Effects of phencyclidine (PCP) and MK 801 on the EEGq in the prefrontal cortex of conscious rats; antagonism by clozapine, and antagonists of AMPA-, α_1- and 5-HT_(2A)-receptors

摘要

1 The electroencephalographic (EEG) effects of the propsychotic agent phencyclidine (PCP), were studied in conscious rats using power spectra (0-30 Hz), from the prefrontal cortex or sensorimotor cortex. PCP (0.1-3 mg kg~(-1) s.c.) caused a marked dose-dependent increase in EEG power in the frontal cortex at 1-3 Hz with decreases in power at higher frequencies (9-30 Hz). At high doses (3 mg kg~(-1) s.c.) the entire spectrum shifted to more positive values, indicating an increase in cortical synchronization. MK 801 (0.05-0.1 mg kg~(-1) i.p.) caused similar effects but with lesser changes in power. 2 In contrast, the non-competitive AMPA antagonists GYKI 52466 and GYKI 53655 increased EEG power over the whole power spectrum (1-10 mg kg~(-1) i.p.). The atypical antipsychotic clozapine (0.2 mg kg~(-1) s.c.) synchronized the EEG (peak 8 Hz).
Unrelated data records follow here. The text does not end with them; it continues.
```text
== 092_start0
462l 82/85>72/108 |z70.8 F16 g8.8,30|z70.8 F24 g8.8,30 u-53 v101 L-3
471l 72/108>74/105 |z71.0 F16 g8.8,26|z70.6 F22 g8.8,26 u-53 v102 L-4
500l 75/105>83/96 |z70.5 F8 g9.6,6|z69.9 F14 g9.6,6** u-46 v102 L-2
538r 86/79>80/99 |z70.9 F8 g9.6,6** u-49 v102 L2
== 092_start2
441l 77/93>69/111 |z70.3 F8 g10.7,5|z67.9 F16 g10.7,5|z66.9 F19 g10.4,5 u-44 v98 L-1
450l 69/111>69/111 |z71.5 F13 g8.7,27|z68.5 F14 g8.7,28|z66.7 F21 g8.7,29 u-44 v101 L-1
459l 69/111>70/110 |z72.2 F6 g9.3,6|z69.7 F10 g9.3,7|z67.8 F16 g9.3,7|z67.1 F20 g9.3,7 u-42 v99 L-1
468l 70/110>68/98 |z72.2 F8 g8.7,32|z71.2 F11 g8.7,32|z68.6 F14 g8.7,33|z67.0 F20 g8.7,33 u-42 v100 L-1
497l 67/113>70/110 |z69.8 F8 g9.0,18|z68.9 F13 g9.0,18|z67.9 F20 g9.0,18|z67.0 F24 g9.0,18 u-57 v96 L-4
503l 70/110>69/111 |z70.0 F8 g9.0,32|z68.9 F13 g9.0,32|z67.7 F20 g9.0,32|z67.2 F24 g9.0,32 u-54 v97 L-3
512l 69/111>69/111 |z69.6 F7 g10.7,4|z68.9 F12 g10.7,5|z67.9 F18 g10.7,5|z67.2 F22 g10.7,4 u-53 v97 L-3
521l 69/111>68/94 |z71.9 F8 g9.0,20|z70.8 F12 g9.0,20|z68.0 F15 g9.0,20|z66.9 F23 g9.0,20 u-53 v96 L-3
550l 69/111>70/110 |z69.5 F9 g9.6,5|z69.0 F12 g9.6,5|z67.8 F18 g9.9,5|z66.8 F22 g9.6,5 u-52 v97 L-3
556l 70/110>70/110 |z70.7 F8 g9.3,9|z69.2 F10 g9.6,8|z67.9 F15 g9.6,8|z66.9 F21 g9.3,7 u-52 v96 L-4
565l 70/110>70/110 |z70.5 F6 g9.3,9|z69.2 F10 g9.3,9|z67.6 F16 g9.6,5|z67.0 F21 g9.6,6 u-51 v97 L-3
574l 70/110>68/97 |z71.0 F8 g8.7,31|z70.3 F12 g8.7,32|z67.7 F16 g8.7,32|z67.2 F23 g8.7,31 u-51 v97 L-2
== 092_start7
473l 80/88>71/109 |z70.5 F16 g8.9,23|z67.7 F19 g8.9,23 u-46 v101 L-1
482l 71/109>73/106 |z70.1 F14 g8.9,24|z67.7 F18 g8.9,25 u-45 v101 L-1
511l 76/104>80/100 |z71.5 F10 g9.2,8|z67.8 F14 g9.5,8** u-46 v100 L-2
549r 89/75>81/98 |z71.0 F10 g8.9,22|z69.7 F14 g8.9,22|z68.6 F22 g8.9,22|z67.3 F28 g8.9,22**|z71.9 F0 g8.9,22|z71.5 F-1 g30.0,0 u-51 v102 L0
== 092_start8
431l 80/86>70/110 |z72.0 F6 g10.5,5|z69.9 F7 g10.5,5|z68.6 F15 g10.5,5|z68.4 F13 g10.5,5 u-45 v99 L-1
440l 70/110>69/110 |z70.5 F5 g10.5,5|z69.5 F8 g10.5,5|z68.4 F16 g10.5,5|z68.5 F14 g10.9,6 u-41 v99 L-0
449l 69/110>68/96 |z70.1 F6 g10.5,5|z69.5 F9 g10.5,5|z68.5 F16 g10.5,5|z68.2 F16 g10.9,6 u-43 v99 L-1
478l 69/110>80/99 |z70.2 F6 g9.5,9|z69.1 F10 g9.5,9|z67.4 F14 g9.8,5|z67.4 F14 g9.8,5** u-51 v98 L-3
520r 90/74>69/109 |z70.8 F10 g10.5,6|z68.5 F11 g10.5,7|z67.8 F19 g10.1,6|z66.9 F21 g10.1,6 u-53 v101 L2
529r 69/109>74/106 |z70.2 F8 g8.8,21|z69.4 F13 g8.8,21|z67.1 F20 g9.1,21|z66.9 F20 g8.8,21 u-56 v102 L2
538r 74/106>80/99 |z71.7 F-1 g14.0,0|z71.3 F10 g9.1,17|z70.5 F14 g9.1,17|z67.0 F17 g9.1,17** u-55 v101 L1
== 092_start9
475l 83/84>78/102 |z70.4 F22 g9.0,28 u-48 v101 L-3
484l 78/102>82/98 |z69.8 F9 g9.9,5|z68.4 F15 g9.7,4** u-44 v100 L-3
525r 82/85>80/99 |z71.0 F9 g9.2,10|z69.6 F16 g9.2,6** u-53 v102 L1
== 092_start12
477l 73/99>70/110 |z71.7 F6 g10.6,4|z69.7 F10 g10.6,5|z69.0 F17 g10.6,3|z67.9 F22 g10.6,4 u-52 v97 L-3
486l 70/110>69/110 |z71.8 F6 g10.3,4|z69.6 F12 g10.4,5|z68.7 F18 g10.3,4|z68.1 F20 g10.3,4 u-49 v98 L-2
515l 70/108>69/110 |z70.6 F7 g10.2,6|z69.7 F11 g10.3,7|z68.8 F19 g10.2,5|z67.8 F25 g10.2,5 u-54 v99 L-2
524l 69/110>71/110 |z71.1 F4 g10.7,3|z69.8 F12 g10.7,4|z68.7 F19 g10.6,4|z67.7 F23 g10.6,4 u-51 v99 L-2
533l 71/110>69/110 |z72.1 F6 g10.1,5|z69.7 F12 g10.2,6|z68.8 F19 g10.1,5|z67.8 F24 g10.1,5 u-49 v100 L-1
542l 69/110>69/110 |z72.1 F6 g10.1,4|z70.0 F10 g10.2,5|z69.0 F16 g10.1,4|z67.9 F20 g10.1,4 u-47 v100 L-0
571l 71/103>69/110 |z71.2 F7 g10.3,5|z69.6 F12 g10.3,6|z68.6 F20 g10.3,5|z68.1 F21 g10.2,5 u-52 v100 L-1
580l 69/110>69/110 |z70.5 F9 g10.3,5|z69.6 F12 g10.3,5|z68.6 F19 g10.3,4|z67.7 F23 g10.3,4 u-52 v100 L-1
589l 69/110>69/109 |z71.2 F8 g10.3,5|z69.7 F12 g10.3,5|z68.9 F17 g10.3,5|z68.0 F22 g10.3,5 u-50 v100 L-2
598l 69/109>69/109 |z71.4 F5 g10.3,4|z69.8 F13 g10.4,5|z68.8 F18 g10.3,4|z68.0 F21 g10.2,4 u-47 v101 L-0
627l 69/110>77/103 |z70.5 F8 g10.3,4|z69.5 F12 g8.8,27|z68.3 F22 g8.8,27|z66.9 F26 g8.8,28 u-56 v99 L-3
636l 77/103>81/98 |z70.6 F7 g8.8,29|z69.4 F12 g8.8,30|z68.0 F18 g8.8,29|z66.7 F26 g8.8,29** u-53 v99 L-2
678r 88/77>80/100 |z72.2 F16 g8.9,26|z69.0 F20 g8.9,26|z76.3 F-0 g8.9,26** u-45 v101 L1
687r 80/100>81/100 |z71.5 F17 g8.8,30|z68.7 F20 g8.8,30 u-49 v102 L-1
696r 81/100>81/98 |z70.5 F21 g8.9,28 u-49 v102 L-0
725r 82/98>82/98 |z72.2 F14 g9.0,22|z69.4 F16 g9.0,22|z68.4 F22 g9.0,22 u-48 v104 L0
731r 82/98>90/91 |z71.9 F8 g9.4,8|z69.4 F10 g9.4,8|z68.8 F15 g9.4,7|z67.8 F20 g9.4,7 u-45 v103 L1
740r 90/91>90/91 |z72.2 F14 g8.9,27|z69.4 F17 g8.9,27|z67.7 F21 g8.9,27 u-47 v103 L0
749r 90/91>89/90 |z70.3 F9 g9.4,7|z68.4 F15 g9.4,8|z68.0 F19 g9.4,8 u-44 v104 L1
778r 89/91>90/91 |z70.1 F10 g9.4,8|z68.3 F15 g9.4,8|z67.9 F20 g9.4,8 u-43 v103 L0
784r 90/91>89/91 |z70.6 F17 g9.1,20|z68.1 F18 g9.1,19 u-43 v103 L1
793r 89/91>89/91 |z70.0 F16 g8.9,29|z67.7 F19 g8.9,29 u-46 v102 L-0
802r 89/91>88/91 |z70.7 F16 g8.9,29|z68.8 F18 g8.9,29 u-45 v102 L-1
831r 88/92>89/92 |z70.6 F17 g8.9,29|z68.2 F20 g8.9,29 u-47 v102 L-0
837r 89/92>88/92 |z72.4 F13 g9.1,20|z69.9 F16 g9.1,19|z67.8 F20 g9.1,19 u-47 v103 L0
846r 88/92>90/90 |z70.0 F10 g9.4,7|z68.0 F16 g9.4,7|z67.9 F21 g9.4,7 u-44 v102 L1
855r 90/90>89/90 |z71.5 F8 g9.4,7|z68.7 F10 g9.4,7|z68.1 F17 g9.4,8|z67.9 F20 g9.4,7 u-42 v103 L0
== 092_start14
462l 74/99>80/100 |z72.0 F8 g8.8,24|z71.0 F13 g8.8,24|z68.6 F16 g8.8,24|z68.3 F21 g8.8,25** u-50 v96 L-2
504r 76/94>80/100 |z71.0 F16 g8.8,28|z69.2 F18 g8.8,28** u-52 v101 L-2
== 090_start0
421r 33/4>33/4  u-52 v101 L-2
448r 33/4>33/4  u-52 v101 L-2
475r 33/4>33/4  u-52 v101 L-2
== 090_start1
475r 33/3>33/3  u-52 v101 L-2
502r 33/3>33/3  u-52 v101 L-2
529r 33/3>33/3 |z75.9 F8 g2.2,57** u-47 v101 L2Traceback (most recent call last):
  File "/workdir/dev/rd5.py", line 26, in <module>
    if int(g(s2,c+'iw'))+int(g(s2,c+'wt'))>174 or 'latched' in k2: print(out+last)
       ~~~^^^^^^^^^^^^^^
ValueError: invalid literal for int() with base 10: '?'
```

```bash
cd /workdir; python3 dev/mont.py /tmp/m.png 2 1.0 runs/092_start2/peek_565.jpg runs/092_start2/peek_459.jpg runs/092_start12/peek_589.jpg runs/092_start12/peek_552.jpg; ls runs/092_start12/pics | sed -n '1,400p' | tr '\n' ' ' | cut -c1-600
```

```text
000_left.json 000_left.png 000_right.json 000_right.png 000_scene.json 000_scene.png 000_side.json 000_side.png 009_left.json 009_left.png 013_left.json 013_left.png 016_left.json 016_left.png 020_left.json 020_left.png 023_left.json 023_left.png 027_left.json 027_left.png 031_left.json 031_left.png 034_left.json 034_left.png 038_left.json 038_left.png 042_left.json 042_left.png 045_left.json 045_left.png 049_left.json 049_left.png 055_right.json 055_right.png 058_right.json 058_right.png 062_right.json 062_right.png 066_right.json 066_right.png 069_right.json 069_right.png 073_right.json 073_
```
The 5-HT_(2A)-antagonist, M100907, specifically increased EEG power at 2-3 Hz at low doses (10 and 50 μg kg~(-1) s.c.), whereas at higher doses (0.1 mg kg~(-1) s.c.) the profile resembled that of clozapine. 3 Clozapine (0.2 mg kg~(-1) s.c.), GYKI 53655 (5 mg kg~(-1) i.p.), prazosin (0.05 and 0.1 mg kg~(-1) i.p.), and M100907 (0.01 and 0.05 mg kg~(-1) s.c.) antagonized the decrease in power between 5 and 30 Hz caused by PCP (1 mg kg~(-1) s.c.), but not the increase in power at 1-3 Hz in prefrontal cortex.